OK. First, I’m useless at socal media! So sorry if i stuff this up!
I’m 48, widowed, with one adult daughter (who i swear is more grown up than I’ll ever be!) And my pup who keeps me going!
2 years ago i was in a coma for 5 weeks with covid and sepsis. When i came out of it i couldn’t move anything accept my head. They now thing that’s triggered my MS.
I’m on a waiting list to see neuro. So I’m learning to cope with a numb foot, stiff right shoulder that’s left my arm useless. My gp has been great and it’s trying to help me but it’s hard.
I shouldn’t moan. My partner died from cancer last October so being here is a bonus!
But I’m losing me every day. I’ve always been very independent. My daughters father was a git. So i had to do everything. So now I’m looking at having to move nearer family so i can get help is hard for me.
Sorry to moan! Guess i just needed to write it all out!!
Hi @Vixxie welcome to the forums. Really sorry to hear what a difficult time you’ve been going through lately, that’s an awful lot to deal with, and you have every right to have a moan lol…
I hope you don’t have too long a wait to see the Neuro, and that they will be able to suggest a possible treatment plan.
There’s loads of information here on the MS Society website and many people with lived experience and knowledge.
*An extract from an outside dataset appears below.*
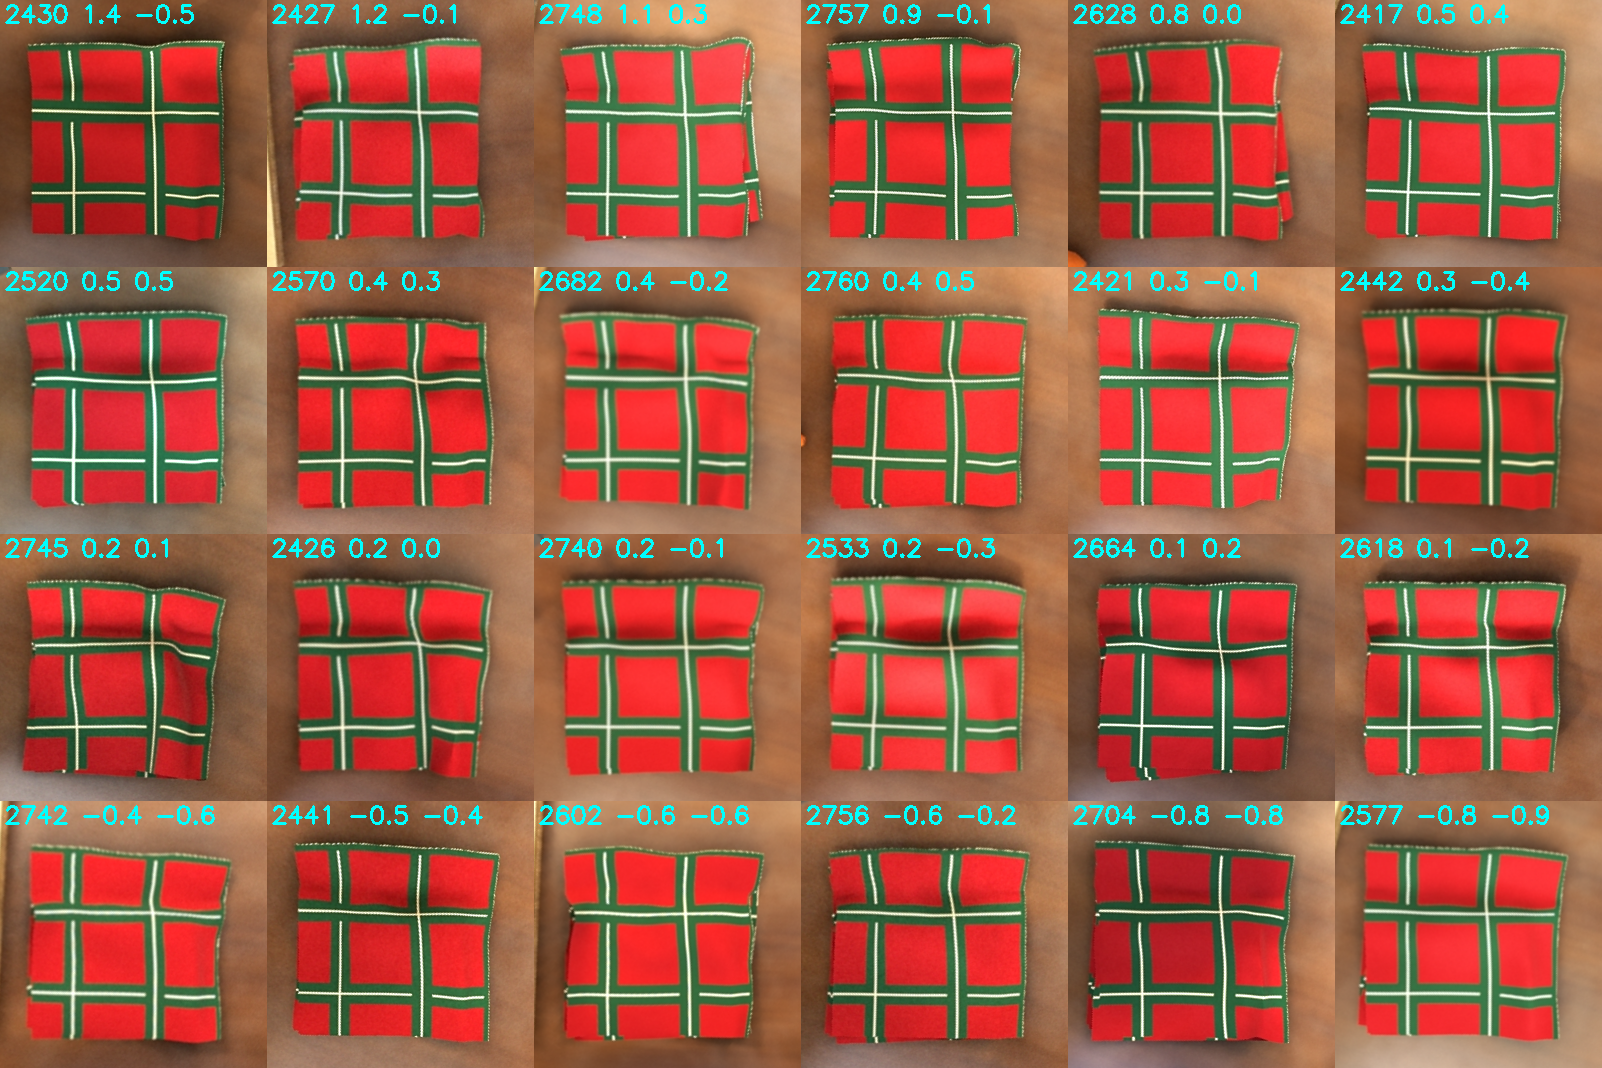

Just keep posting if it helps, better to let it out than keep it bottled up inside. Stress is a known aggravating factor with MS.
Thanks. I’ve been told it could be 18-24 months! I’m not being morbid but with my health issues I’m not sure I’ll still be here in 2 years!
I was coping okish! Until my shoulder froze. The pain was horrendous (give me child birth and a broken back again!) It still hurts but not as bad but i can’t use my arm. I’m right handed so 2 weeks of not being able to use it have stressed me out. And yes i know that will make things worse!! But i don’t know what else to do.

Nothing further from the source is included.